Amidst Diwali celebrations, gold takes the spotlight, not just for traditional reasons but also due to global uncertainties like the Israel-Hamas conflict. The question arises: is gold purchased for sentiment or as a strategic asset? In a recent Moneycontrol Twitter Spaces discussion on November 9, experts Vikram Dhawan and Poonam Rungta focused on the digital methods of gold investment. Here are the key insights:
Gold's Ascension:
Vikram Dhawan highlights why gold prices are on the rise:
1. Central banks, including China and Russia, are increasing gold reserves to counter potential US-related challenges.
2. Physical gold demand remains strong.
3. Growing awareness of gold as a sound investment.
4. Geopolitical tensions could further boost gold prices.
5. Gold lacks credit risk and is a liquid asset.
Optimal Gold Investments:
Vikram Dhawan recommends Gold ETFs and Silver ETFs for their liquidity and standardized underlying gold bars.
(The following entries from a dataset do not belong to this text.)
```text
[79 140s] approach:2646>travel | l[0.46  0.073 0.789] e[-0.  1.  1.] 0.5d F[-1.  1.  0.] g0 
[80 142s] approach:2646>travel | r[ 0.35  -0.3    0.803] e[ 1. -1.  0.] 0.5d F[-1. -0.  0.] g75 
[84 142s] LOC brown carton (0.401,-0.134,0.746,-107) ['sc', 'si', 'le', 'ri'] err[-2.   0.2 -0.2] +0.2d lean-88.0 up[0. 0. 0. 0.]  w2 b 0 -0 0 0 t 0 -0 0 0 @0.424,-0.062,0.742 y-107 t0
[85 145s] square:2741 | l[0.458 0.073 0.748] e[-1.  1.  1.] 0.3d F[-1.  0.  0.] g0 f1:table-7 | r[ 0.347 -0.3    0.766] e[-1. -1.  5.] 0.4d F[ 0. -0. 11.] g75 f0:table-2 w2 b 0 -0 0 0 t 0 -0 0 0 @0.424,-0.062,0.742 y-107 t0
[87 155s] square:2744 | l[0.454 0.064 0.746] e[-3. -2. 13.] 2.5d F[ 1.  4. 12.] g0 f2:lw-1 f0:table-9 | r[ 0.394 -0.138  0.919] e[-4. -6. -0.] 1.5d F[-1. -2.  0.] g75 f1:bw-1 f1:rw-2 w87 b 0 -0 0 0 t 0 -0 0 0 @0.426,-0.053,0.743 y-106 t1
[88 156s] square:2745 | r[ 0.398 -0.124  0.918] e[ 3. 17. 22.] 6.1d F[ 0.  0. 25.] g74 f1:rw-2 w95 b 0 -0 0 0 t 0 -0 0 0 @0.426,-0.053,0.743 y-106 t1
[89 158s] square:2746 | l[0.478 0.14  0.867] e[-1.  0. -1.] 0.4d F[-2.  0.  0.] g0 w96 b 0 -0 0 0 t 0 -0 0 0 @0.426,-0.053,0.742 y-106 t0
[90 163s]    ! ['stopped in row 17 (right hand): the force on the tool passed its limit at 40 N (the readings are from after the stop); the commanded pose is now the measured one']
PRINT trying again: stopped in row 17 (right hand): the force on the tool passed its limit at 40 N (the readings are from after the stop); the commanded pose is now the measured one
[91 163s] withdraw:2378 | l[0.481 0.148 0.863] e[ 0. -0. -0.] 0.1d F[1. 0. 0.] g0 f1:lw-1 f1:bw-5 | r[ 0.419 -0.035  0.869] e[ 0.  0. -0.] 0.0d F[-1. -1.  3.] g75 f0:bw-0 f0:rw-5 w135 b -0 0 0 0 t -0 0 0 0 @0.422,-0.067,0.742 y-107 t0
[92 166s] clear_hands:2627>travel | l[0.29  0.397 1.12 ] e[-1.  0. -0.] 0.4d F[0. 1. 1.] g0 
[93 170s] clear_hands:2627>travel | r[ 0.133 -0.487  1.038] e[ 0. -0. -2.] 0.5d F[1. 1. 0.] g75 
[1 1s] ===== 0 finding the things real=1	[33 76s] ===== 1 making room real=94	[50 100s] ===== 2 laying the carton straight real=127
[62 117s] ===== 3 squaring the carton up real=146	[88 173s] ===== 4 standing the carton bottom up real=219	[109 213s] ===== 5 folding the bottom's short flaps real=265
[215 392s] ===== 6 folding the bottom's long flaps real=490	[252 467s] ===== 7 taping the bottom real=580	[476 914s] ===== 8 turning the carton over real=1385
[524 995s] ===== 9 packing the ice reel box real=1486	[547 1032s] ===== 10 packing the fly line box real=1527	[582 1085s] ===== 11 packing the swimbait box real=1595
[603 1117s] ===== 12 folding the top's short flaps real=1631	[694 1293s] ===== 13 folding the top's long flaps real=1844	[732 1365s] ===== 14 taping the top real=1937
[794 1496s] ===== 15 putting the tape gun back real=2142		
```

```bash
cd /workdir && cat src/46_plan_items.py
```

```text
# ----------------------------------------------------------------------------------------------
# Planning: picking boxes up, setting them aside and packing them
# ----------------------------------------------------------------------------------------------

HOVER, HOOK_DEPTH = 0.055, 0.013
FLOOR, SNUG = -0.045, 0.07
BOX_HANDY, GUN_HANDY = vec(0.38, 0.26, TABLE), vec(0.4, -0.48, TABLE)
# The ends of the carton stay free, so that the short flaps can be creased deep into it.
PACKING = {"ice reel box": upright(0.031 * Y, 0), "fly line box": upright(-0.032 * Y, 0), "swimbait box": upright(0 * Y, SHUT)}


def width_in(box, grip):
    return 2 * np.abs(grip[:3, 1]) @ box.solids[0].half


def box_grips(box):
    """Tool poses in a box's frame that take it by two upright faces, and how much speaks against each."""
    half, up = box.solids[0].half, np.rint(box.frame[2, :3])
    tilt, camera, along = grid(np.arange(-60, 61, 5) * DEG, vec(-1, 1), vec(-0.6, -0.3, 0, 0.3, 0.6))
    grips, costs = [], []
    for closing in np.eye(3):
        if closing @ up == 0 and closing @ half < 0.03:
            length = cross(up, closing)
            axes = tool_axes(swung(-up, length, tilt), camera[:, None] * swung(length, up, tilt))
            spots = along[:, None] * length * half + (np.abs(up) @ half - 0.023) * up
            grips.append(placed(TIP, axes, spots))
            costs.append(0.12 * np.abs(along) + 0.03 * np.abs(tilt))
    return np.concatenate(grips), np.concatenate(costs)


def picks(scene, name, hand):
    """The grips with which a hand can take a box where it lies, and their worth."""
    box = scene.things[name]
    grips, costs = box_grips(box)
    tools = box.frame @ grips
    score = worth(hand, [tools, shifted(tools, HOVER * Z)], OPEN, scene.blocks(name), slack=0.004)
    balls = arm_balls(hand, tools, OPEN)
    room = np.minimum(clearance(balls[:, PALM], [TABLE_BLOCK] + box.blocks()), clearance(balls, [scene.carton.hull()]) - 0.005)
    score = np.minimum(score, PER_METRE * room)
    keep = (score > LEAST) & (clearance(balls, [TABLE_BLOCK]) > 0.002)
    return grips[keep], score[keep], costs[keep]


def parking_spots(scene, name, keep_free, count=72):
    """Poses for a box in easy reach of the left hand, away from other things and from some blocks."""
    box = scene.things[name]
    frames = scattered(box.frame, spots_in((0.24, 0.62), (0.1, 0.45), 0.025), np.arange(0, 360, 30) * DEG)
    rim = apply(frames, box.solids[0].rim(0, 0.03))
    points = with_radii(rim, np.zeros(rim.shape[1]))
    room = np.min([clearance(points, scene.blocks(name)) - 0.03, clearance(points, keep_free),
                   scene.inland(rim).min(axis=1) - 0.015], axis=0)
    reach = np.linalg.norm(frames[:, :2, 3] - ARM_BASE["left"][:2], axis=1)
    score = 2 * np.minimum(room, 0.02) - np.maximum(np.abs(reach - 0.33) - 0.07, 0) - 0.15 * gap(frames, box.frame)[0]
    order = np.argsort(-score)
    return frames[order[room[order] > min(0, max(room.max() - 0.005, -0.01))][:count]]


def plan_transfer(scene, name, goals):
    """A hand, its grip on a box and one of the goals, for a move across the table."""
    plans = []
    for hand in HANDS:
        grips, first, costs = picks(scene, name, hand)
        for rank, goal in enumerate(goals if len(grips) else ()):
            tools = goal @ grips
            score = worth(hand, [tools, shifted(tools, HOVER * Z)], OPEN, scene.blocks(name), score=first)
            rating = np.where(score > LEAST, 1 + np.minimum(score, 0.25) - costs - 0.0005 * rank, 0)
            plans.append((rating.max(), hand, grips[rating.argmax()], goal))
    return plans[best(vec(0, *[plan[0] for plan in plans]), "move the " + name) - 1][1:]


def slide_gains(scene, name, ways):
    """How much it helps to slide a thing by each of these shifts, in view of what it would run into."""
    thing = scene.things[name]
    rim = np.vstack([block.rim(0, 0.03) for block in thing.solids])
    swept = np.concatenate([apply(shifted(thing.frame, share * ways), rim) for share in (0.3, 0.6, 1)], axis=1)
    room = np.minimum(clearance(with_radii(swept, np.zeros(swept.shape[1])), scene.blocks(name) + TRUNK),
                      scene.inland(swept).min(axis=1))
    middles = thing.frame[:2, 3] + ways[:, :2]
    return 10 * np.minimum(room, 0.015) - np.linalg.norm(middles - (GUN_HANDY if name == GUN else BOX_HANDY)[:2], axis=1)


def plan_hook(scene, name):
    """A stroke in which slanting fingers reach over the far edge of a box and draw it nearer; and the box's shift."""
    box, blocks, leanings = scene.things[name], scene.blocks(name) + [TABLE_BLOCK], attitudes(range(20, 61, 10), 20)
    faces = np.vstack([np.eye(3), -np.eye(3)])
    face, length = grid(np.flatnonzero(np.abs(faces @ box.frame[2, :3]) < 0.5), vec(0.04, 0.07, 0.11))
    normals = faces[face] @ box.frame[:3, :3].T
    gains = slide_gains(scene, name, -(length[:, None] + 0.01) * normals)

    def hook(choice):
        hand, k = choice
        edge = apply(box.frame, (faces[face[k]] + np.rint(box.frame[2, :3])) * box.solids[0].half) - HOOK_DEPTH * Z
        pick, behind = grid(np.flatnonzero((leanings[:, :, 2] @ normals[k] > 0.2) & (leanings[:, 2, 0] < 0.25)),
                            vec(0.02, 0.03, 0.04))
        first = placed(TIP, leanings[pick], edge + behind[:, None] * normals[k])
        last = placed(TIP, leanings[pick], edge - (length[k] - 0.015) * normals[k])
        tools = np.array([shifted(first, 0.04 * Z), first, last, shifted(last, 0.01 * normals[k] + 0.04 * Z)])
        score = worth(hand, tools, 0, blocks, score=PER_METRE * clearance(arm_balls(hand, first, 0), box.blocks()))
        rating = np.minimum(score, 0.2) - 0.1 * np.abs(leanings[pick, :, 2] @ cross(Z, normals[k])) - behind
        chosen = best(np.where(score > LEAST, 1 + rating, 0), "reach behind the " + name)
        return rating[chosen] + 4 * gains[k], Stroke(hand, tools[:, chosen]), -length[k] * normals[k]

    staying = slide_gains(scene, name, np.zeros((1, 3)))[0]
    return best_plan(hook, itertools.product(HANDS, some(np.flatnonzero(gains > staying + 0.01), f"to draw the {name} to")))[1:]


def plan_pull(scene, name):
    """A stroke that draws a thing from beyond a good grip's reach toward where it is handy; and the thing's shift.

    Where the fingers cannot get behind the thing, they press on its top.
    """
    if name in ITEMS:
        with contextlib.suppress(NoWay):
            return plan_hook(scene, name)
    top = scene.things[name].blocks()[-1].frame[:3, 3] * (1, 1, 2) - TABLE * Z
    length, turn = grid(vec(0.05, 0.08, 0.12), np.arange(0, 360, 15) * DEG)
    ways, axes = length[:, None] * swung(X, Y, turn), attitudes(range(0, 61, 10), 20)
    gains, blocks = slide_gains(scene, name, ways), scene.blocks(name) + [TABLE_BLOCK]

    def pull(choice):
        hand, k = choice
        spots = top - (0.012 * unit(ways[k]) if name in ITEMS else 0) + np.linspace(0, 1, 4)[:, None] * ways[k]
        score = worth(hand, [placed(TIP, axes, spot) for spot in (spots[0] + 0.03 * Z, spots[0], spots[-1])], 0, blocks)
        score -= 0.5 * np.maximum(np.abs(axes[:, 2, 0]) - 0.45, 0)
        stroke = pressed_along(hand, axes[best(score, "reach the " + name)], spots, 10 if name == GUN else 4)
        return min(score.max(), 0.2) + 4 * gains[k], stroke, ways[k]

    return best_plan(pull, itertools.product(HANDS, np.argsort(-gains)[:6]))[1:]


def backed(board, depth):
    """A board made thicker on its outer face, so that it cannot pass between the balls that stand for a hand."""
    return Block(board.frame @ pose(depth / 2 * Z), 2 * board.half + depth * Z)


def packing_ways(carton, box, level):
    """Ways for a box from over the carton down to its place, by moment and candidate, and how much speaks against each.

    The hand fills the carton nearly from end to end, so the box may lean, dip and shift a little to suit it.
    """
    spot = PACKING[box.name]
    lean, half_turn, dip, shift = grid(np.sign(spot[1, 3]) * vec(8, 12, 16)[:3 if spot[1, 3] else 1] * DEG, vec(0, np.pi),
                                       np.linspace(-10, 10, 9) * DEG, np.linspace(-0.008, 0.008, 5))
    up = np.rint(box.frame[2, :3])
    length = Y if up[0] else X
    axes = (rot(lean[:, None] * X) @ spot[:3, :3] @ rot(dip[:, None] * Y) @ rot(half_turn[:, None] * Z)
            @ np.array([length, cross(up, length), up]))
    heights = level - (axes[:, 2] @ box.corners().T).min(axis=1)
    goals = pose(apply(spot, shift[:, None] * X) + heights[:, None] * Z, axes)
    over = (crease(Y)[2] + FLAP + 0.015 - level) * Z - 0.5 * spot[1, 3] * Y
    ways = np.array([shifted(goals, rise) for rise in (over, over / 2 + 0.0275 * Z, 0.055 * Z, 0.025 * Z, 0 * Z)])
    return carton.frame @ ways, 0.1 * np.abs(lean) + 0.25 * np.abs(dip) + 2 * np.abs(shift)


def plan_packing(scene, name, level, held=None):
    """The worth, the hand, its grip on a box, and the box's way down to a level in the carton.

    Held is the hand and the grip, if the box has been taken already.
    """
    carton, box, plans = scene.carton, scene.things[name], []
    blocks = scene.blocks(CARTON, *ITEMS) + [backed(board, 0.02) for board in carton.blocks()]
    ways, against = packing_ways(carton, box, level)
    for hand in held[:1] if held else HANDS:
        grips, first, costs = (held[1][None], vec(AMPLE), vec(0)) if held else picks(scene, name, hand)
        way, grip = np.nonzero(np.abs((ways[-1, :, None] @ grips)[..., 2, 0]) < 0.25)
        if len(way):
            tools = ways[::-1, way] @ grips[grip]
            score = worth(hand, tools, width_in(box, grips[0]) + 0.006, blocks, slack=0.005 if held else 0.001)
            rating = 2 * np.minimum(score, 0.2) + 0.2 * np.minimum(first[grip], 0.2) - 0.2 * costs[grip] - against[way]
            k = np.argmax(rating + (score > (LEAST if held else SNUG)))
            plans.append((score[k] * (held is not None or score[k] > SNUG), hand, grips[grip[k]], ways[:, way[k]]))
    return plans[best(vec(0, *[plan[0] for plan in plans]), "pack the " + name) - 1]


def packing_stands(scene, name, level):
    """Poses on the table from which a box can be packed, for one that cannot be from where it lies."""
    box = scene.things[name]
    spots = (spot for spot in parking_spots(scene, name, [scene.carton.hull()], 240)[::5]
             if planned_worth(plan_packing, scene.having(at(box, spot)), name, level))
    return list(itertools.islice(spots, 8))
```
Physical gold involves higher costs (making charges, GST) compared to ETFs.
Poonam Rungta favors Sovereign Gold Bonds (SGBs) for being tradable in demat mode, suggesting a necessary lock-in period for discipline.
Digital Gold for Asset Allocation:
Poonam Rungta notes a shift in mindset, especially among young investors, who view digital gold as part of strategic asset allocation (5-10% of the portfolio).
Investment Strategies:
- SIPs are not available for ETFs but can be considered for gold mutual funds, which invest in gold ETFs.
- Multi-asset allocation funds provide diversification, with fund managers deciding allocations among equity, debt, and gold.
Caution on Gold Accumulation Plans:
Poonam Rungta discourages investing in unregulated gold accumulation plans offered by jewelers, emphasizing the reliability of SEBI or RBI-governed products like Gold ETFs, mutual funds, and SGBs.
Vikram Dhawan echoes this sentiment, stressing the importance of choosing regulated investments for dispute resolution.